10.Evaluation of prognostic factors for liposarcoma
Qi ZHANG ; Juming LI ; Jinlong LIU ; Yongzhong WEI
Chinese Journal of Oncology 2019;41(12):943-948
		                        		
		                        			
		                        			Objective To investigate the relevant prognostic factors of liposarcoma ( LPS ). Methods The data of 78 patients with LPS treated in our hospital from July 2009 to March 2017 were reviewed. The 78 patients included 41 males and 37 females, and the average age was (60.5 ±13.4) years ( ranged from 18 to 85 years). Among the 78 LPS patients, 27 were well?differentiated LPS, 13 were myxoid LPS, 35 were dedifferentiated LPS and 3 were pleomorphic LPS.The distribution of lesion location included 40 cases of extremities and 38 cases of retroperitoneal. 21 cases were treated with radical excision, 57 cases were treated with marginal resection. 7 patients were treated with postoperative radiotherapy and 9 patients with postoperative chemotherapy. Progression free survival (PFS) and overall survival (OS) of LPS patients were analyzed as clinical outcomes. Prognostic factors were analyzed by univariate and multivariate analyses. Results 43 patients had local recurrence ( 9 of extremities/ 34 of retroperitoneal ), 18 patients with metastasis (4 of extremities/ 14 of retroperitoneal). The 5?year PFS rate was 31.4% and 5?year OS rate was 44.3%. Univariate analysis showed that the histological subtype and the tumor location were related with PFS ( P<0.05), while the histological subtype, the tumor location, the tumor size, the recurrence and metastasis were related with OS (P<0.05).

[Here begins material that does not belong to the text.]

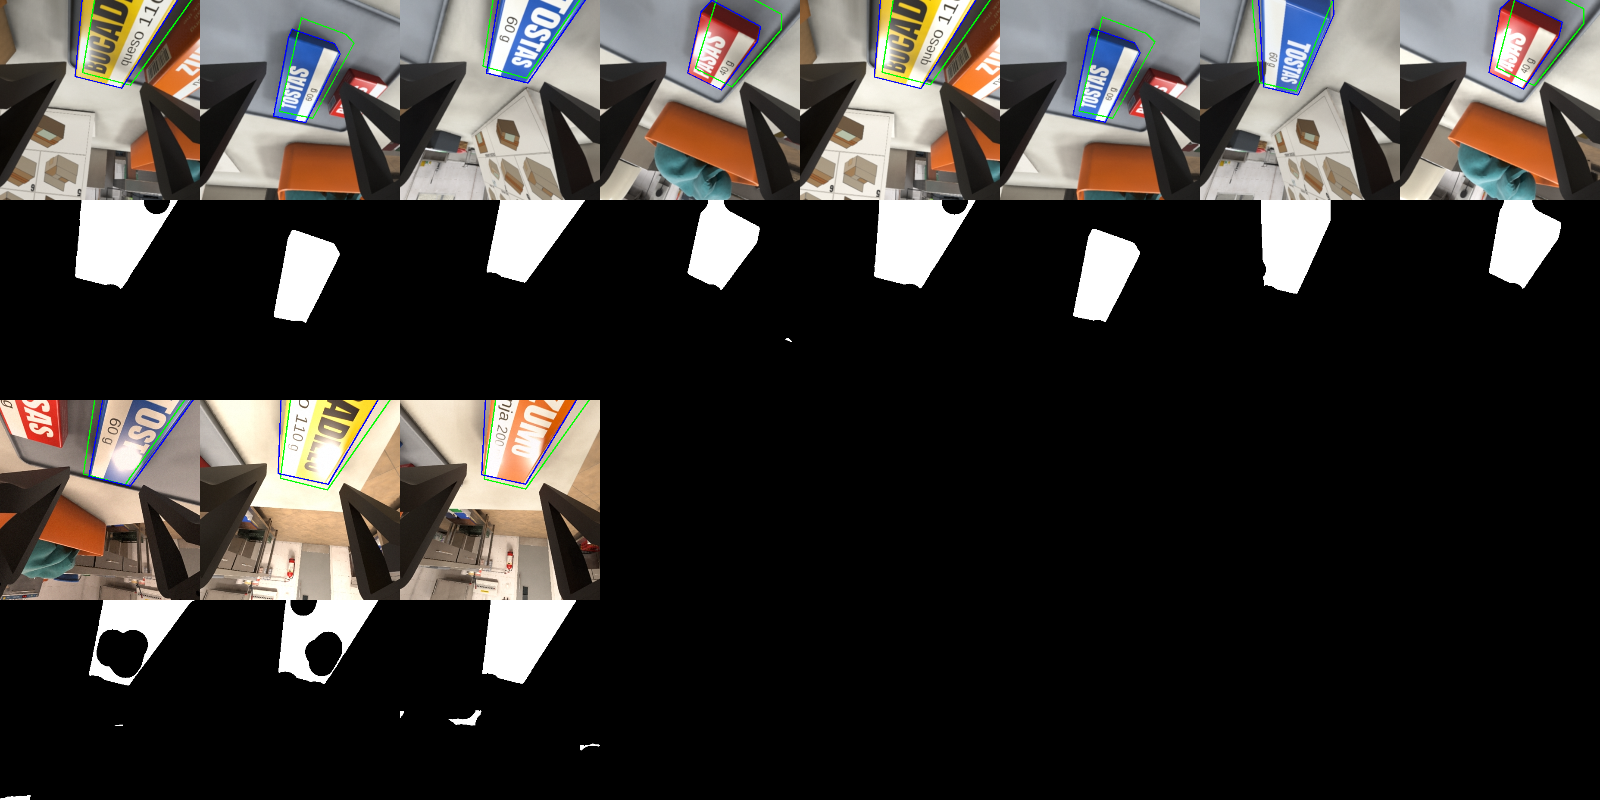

Multivariate cox regression analysis showed that the tumor location was the independent prognostic factor of PFS (P<0.05), while the histological subtype and metastasis were the independent prognostic factors of OS (P<0.05). The median PFS of patients with myxoid LPS treated with radiotherapy was 34.6 months, which was significantly longer than 28.3 months of myxoid LPS patients without radiotherapy ( P<0.05). Conclusions The tumor location is an independent prognostic factor of PFS in LPS patients.Retroperitoneal LPS is more prone to relapse and metastasize. OS is affected by pathological subtype and metastasis. Radiotherapy can improve the PFS of patients with myxoid LPS.